A la rencontre de son épouse devant le portail de la maisonnée, l’isli prend un peu de beurre fondu « udi » qu’il lui sert sur la lame du poignard. La tislist l’avale immédiatement. Ensuite, c’est un échange de lait. L’Isli sert la tislit le premier. Ensuite, c’est la tisilit.

Après ce rituel que je vous ne raconterais pas malheureusement avec force détails, la mariée est installé dans une grande pièce avec la gente féminine invitée. C’est là que celle-ci distribue des bonbons et les dattes aux enfants et aux jeunes hommes de la maisonnée.

L’Isli lui disparaît pour éviter le mauvais œil ou tout acte maléfique en attendant de retrouver sa fiancée le soir. Pendant ce temps là, la fête bât son plein après avoir fait manger tous les invités pour éviter toute critique probable. Parfois, on insiste auprès des gens pour qu’ils mangent. Tout cela pour signifier qu’on est chez des gens très accueillants.

Le soir, tout le monde vide la maison où doit avoir lieu le premier contact entre les deux mariés. C’est là qu’il font vraiment connaissance. On raconte qu’il y a tout un échange magico-rituel entre les deux . On m’a rapporté par exemple que la femme frappe son mari avec un babouche pour lui signifier que c’est elle qui va porter la culotte dans le futur couple. Ce n’est qu’après qu’on passe à consommation de mariage qui ne se pas forcément dans les meilleures conditions vu le stress que ce soit de tislit et de son isli. Et c’est le lendemain qu’on vérifie si l’épouse est bien vierge et si l’homme « assure ». Mais on n’expose pas forcément le drap blanc taché de sang. Je n’en ai jamais vu personnellement.

Trois jours après, les parents de la mariée viennent rendre visite à leur fille pour la féliciter. Une semaine après le mariage, la fille rend visite à ses parents ( isyan) en compagnie de son mari et ses beaux parents.

iwisi-u-sus
3-05-04


Com posté en réponse:

Le point évoquant l'enquête sur les origines des familles (noir), me rappelle une anectode.

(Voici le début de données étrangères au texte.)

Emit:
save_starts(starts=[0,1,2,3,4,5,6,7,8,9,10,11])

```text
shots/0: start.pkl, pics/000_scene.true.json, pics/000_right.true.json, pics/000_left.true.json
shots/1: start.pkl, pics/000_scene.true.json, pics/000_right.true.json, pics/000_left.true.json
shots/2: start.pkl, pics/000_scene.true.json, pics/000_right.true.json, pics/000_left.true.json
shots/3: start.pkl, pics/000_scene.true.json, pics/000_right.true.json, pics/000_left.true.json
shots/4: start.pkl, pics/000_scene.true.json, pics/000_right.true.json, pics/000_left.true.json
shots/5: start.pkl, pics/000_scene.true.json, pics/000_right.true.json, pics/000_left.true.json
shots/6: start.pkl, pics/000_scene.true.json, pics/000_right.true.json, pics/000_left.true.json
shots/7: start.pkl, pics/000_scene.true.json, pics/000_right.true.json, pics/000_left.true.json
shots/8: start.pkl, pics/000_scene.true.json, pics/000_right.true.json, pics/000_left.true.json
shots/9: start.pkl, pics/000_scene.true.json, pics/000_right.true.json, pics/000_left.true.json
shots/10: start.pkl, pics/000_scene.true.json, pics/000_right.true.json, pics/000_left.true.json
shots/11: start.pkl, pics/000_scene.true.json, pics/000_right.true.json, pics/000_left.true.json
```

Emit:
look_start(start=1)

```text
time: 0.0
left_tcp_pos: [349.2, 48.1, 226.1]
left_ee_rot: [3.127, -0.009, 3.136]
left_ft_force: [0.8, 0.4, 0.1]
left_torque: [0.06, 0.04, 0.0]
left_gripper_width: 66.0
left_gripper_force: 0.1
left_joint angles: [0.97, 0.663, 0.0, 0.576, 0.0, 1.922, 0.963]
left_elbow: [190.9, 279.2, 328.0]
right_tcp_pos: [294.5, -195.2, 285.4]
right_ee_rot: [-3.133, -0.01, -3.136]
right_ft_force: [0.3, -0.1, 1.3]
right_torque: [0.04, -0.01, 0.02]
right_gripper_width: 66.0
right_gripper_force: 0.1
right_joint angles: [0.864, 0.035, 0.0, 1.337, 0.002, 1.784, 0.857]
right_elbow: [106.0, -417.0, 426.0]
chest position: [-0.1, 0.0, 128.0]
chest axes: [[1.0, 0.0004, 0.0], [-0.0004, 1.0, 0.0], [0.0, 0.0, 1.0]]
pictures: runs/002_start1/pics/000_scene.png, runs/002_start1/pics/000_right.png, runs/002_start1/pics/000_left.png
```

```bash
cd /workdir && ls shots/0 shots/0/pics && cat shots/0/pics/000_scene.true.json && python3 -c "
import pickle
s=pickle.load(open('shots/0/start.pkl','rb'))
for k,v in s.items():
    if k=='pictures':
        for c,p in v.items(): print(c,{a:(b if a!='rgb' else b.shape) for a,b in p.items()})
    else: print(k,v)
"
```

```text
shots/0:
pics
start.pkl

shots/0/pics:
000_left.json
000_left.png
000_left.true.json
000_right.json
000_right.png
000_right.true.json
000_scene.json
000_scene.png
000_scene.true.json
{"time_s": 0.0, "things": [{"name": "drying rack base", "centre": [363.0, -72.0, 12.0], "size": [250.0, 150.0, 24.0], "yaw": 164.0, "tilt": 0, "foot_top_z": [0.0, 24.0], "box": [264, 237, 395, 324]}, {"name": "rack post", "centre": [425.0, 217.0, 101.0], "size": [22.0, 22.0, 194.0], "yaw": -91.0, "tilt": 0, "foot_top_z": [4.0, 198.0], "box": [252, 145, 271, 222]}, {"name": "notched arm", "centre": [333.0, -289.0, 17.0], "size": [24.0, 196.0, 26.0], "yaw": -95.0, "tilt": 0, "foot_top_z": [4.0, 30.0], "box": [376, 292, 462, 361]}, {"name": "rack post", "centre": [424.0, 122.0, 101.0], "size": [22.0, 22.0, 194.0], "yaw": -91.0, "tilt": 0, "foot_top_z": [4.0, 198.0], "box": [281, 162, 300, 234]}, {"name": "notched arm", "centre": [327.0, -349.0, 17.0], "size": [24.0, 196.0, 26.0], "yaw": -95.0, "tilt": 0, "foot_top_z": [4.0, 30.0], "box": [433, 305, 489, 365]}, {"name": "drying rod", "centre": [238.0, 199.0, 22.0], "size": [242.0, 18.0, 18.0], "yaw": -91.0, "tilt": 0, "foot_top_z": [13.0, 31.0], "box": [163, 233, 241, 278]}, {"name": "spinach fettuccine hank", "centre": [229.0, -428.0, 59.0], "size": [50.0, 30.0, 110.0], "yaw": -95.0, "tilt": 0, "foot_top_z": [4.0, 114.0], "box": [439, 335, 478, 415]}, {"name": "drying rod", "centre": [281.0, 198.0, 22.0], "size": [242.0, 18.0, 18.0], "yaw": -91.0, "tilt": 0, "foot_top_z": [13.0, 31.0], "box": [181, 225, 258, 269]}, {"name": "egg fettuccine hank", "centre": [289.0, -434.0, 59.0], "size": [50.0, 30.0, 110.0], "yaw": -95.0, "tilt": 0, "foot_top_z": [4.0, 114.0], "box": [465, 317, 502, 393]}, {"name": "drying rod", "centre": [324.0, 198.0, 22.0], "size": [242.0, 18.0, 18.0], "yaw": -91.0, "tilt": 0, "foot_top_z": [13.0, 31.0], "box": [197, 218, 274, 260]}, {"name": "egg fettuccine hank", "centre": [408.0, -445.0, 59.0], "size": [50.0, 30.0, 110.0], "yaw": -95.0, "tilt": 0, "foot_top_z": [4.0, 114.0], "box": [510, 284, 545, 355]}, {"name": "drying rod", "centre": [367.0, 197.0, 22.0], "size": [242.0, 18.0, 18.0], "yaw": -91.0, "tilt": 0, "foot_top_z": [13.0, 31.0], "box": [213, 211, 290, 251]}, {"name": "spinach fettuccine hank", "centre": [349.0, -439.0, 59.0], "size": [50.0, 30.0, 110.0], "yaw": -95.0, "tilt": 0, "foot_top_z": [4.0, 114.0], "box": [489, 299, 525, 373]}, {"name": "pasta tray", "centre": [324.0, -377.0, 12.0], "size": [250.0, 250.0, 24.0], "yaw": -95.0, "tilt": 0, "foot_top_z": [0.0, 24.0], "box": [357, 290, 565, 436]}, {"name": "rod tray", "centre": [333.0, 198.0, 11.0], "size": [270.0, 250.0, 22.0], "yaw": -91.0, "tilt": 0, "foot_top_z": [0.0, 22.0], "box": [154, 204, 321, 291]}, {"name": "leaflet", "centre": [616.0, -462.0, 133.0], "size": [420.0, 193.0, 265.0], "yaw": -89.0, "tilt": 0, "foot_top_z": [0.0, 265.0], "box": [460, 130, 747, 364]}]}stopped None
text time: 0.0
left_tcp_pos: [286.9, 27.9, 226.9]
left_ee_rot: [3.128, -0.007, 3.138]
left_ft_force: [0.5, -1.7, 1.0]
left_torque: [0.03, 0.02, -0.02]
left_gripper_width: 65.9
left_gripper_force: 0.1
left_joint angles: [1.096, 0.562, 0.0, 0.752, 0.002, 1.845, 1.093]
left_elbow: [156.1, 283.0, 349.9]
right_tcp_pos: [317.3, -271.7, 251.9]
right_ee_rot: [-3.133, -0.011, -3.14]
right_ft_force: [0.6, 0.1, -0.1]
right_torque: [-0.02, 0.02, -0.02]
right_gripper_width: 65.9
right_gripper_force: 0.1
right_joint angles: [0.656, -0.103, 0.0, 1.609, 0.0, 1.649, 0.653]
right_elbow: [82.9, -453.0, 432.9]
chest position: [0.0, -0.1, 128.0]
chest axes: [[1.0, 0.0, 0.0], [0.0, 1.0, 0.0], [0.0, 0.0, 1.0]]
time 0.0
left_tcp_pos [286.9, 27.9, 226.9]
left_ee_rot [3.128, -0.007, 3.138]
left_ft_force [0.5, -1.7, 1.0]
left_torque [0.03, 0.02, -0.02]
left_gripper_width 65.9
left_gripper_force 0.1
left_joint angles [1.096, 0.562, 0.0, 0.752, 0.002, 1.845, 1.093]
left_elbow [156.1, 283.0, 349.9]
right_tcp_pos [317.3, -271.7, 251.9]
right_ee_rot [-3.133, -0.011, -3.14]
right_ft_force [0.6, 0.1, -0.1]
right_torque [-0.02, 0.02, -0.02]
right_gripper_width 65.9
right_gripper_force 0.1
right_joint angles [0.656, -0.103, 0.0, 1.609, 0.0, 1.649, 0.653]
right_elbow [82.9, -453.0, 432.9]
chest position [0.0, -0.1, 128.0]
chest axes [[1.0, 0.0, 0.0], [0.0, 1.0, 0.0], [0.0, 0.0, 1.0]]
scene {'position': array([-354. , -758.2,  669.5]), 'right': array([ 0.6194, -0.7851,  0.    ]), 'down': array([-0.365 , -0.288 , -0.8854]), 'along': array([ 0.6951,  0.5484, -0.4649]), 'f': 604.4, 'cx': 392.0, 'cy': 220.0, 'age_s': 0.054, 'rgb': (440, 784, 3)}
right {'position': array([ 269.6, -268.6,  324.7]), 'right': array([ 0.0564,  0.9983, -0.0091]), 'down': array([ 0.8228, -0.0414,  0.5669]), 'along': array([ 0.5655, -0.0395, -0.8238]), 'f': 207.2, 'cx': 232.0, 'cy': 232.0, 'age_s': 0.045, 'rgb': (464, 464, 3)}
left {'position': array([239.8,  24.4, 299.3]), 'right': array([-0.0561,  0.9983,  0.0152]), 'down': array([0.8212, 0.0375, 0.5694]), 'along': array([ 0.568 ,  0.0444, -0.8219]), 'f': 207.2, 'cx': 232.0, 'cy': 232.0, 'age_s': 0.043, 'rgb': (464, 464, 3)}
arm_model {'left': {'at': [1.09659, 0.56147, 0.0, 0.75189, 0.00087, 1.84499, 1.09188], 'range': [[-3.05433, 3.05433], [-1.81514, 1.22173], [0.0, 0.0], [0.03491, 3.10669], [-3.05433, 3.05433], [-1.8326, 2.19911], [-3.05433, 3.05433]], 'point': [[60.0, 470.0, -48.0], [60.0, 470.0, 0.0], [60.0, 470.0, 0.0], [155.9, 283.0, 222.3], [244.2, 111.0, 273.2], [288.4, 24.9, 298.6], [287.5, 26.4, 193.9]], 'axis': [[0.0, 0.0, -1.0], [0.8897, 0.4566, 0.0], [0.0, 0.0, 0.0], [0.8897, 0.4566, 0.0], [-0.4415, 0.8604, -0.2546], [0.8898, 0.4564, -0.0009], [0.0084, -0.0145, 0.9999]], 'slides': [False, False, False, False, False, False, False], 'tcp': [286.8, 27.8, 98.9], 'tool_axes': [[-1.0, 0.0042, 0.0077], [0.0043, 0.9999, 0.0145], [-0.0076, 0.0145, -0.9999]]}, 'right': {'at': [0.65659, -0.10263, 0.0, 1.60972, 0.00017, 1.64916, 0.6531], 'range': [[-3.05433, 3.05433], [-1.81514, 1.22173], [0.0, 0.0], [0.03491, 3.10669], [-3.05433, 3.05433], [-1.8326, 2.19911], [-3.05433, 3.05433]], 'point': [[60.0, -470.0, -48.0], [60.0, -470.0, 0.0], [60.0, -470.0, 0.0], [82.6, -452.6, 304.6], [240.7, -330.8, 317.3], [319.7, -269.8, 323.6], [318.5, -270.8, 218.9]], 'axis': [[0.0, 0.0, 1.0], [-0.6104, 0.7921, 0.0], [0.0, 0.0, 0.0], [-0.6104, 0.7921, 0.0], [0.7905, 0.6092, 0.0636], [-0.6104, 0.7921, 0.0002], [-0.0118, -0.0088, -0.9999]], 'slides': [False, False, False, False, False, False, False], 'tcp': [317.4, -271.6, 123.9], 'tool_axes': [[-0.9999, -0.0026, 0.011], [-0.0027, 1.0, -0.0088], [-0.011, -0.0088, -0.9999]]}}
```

Lors du mariage d'une de mes cousine , qui s'était unie avec un jeune homme noble d'une tribu noire aux alentours de Ouarzazate.
La mère de la mariée a caché l'origine de cette tribu et le soir en arrivant au village de celui-ci, l'entourage de la mariée découvre que le village est peuplé d'une population de couleur. Stupéfaites certaines femmes (du côté de la mariée) ont passée la soirée à maudire la mère de la mariée et exprimer leur dégoût et leur déception, elle avait menacé touda (la mère de la mariée) de répondre la nouvelle le lendemain en arrivant à ouarzazate à tous les hommes de notre valllée (qui réunis plusieurs village) pour venir récupérer la jeune fille " humiliée".
Enfin bref! quelques mois après la fille est tombée gravement malade et le village du marié craignait le pire pour la fille. Ne voulant pas se retrouver en conflit avec les hommes de notre vallée, ils ont du appelé la famille de la fille, qui a décidé de la rémener immédiatement à ouarzazate et imposer une séparation officielle du couple.

Le pardoxe de cette histoire, les femmes du côté de la famille de la mariée étaient choquées par cette union, en oubliant que le village du marié était amazigh.
Et dans le village du marié elle était accueuillie comme une princesse, le marié était heureux d'épouser une femme blanche et de plus une rousse aux yeux verts.
C'est triste pour l'homme il était fou amoureux d'elle! :-(

Ps: la fille était consentente et sa maladie n'était qu'une fatigue intense qui ne réclamait que du repos, une fille de la ville en campagne c'est un "imik" épuisant.